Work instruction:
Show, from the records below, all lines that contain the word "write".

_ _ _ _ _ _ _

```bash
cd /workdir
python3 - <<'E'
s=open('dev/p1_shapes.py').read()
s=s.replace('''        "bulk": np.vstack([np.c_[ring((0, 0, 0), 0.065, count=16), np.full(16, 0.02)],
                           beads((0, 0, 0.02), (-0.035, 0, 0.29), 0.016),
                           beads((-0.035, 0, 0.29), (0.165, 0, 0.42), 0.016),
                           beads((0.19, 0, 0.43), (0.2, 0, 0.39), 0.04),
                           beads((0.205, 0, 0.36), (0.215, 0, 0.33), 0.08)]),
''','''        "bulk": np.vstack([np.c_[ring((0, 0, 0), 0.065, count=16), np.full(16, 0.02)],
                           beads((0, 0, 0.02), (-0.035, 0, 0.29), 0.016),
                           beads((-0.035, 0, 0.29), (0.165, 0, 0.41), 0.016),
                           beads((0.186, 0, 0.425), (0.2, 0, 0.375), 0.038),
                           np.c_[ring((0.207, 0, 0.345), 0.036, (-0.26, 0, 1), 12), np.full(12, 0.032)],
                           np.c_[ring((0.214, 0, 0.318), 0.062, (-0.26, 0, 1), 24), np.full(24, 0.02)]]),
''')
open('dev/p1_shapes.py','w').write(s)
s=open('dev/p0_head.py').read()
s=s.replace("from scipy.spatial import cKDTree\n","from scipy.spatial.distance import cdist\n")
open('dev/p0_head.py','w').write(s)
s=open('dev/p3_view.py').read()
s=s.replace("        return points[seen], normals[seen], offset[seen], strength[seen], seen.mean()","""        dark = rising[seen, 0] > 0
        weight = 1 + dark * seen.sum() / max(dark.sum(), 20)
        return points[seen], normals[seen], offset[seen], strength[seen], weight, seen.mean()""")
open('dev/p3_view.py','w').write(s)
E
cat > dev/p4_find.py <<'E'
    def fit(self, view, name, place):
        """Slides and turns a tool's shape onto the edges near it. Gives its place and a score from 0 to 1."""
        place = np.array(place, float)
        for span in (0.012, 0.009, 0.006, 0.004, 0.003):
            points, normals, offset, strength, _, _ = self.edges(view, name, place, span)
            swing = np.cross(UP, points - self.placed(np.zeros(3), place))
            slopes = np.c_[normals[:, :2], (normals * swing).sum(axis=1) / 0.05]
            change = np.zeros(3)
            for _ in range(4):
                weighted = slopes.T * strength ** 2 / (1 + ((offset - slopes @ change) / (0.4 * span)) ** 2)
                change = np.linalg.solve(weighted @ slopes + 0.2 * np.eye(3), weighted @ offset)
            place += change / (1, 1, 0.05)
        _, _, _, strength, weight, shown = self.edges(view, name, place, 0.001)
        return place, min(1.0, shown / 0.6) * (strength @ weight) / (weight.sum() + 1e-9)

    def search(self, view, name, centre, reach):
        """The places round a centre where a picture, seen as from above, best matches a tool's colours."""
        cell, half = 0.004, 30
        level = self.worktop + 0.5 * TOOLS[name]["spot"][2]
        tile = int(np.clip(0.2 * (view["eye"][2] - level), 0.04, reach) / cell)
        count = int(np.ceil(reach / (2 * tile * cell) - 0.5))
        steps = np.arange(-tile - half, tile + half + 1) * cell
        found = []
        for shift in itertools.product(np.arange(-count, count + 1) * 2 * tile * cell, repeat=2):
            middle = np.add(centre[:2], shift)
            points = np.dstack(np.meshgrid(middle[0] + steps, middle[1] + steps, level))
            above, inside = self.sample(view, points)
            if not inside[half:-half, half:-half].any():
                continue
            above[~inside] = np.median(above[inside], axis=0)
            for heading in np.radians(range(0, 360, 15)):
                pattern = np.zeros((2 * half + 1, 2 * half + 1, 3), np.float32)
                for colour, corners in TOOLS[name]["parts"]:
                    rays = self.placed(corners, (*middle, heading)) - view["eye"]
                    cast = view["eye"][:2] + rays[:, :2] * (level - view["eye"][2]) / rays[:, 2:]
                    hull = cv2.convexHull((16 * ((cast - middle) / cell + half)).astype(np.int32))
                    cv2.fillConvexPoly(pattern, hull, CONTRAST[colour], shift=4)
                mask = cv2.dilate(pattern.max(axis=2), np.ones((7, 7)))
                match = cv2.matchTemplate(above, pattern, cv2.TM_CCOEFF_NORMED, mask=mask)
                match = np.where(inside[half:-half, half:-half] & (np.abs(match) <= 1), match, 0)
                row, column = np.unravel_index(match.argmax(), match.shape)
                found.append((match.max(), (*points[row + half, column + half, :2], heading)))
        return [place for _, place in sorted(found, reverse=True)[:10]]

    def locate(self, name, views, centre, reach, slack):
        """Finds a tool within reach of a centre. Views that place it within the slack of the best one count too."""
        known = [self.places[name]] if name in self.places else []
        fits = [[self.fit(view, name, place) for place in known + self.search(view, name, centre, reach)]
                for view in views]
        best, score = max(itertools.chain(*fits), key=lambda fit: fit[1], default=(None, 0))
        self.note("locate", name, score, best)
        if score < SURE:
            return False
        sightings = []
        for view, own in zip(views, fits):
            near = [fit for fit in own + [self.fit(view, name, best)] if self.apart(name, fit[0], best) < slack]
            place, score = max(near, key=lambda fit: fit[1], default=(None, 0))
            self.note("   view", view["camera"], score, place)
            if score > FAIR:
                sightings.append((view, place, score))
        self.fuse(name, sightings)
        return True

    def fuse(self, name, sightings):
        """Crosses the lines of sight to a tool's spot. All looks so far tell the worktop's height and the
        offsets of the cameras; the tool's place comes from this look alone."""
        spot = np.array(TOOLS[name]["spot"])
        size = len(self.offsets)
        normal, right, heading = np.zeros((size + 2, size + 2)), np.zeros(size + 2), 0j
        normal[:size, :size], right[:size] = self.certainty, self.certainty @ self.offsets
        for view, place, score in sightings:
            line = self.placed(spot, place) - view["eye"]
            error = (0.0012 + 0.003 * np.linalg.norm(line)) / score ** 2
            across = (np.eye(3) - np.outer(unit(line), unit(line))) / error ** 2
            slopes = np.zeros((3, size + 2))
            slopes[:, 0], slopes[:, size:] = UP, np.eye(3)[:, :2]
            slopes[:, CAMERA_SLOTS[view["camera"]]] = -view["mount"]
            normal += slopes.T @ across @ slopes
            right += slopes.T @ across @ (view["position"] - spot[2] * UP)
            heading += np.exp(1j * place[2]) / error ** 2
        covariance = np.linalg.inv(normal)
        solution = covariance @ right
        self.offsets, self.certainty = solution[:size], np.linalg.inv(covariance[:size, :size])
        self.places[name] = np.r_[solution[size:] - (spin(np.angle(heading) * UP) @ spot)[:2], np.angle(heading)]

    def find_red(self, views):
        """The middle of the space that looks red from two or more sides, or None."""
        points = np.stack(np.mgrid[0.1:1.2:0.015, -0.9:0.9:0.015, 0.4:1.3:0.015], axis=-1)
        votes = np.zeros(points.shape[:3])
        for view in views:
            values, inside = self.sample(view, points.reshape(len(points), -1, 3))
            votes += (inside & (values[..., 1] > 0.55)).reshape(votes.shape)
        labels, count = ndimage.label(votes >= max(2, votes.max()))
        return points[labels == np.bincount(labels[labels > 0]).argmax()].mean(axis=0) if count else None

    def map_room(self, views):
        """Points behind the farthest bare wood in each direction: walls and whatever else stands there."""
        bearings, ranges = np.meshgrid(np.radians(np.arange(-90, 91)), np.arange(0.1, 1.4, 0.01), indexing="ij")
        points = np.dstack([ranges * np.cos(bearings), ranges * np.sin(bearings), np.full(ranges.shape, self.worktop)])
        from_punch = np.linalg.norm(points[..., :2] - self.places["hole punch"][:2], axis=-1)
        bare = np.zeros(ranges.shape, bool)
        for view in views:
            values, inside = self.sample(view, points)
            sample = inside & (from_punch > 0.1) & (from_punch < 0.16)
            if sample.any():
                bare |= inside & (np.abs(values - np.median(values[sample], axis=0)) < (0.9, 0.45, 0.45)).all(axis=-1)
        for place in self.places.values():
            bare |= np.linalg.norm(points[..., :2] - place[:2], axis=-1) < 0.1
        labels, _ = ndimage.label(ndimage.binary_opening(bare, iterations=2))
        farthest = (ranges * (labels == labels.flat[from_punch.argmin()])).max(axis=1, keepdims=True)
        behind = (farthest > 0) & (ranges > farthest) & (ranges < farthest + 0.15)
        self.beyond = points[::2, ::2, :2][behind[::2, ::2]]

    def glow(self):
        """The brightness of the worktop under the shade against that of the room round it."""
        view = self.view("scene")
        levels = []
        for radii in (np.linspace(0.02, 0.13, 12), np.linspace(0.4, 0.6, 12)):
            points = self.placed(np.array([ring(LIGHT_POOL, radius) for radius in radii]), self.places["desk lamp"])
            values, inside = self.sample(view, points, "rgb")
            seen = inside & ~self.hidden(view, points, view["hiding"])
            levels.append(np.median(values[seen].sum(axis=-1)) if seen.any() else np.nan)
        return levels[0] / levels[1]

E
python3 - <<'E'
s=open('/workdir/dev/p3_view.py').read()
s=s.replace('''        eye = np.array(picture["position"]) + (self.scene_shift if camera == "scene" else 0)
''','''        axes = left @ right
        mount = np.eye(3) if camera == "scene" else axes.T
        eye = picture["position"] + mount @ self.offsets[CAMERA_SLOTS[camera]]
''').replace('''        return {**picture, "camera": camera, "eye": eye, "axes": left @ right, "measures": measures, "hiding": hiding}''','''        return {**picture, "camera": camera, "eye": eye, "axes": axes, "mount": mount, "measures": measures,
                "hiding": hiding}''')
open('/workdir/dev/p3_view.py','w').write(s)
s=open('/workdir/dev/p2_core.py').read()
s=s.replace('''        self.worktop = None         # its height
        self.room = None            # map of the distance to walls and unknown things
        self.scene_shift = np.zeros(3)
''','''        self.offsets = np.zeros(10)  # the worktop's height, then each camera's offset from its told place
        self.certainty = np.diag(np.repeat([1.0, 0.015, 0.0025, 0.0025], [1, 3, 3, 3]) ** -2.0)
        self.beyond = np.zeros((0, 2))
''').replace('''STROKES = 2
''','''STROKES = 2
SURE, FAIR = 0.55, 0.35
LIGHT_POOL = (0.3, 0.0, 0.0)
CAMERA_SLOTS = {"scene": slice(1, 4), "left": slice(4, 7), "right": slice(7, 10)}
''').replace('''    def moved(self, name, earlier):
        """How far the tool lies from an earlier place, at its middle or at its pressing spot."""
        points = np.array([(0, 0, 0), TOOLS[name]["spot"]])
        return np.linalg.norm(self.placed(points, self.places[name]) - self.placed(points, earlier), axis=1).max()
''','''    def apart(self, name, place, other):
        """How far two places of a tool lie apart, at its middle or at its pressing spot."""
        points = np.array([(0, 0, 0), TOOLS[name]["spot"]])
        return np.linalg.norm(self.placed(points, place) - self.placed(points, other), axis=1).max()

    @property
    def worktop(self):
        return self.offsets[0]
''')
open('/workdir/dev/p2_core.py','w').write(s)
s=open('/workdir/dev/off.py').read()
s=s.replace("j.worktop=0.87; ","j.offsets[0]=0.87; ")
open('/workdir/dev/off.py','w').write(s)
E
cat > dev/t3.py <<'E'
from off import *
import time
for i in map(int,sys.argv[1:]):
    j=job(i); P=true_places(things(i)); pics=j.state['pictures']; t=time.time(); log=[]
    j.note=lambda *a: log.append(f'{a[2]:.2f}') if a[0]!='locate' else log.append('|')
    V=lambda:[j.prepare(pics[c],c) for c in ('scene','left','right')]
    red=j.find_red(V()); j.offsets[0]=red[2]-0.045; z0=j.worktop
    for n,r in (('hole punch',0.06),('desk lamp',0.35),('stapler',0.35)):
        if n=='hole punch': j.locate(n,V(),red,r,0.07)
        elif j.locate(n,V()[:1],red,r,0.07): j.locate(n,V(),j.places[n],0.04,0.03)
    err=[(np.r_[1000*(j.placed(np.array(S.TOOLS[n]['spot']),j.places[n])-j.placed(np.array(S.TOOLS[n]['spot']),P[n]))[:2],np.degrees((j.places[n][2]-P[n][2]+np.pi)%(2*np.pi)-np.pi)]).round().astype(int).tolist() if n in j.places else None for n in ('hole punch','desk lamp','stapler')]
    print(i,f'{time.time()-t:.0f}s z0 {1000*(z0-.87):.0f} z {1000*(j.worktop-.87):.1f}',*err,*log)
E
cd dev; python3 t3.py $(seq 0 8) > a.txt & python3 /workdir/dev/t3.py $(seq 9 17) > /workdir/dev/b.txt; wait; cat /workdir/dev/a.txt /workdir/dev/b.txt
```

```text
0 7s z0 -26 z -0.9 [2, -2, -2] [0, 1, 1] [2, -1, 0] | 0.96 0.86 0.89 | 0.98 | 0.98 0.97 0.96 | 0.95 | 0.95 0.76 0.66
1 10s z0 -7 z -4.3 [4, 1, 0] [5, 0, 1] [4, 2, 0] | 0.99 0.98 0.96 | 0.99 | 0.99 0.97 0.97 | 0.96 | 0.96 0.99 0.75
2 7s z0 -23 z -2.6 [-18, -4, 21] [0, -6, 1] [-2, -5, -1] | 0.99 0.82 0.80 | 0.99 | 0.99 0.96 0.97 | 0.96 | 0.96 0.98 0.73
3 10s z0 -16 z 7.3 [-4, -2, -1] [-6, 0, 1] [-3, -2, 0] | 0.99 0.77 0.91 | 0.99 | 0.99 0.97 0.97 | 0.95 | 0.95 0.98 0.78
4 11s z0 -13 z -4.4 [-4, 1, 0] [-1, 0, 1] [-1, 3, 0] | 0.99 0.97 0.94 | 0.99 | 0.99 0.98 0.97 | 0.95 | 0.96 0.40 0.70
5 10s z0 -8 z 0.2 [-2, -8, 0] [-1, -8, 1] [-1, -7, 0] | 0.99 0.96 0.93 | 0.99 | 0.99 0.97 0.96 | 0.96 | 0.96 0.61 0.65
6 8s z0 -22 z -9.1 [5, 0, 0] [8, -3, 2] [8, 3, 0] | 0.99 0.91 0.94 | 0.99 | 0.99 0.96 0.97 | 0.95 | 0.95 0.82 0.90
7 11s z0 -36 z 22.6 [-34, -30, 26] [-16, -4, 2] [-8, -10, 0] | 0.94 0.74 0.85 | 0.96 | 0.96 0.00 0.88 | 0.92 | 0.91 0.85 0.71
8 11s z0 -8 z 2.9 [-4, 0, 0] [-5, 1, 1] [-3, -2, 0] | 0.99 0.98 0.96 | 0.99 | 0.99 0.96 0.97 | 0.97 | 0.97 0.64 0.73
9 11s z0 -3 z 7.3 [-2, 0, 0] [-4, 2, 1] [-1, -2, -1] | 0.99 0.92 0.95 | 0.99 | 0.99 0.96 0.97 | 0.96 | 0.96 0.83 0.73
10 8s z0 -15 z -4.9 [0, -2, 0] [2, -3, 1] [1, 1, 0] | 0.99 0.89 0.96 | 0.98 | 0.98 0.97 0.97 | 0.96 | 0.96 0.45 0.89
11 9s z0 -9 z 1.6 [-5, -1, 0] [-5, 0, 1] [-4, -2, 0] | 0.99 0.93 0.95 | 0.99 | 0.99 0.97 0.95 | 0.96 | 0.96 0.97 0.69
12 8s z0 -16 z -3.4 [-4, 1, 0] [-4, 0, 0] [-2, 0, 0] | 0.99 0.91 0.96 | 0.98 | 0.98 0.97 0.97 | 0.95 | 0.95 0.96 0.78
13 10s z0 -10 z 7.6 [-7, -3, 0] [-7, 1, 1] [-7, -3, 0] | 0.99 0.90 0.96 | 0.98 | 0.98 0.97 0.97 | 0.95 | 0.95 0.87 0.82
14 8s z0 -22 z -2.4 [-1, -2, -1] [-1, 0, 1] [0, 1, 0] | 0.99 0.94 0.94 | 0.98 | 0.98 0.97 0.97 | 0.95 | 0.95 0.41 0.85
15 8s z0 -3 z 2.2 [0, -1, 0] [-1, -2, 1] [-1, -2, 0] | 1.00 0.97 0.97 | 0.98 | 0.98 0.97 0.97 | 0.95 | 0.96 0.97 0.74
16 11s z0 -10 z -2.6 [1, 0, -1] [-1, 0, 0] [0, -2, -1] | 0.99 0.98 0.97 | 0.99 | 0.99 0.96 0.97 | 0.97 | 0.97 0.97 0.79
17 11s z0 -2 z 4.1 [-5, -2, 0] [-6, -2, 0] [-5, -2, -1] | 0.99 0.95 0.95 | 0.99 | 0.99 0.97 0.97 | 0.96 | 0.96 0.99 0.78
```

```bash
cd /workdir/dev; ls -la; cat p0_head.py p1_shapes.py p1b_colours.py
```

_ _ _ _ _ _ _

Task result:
open('dev/p1_shapes.py','w').write(s)
open('dev/p0_head.py','w').write(s)
open('dev/p3_view.py','w').write(s)
open('/workdir/dev/p3_view.py','w').write(s)
open('/workdir/dev/p2_core.py','w').write(s)
open('/workdir/dev/off.py','w').write(s)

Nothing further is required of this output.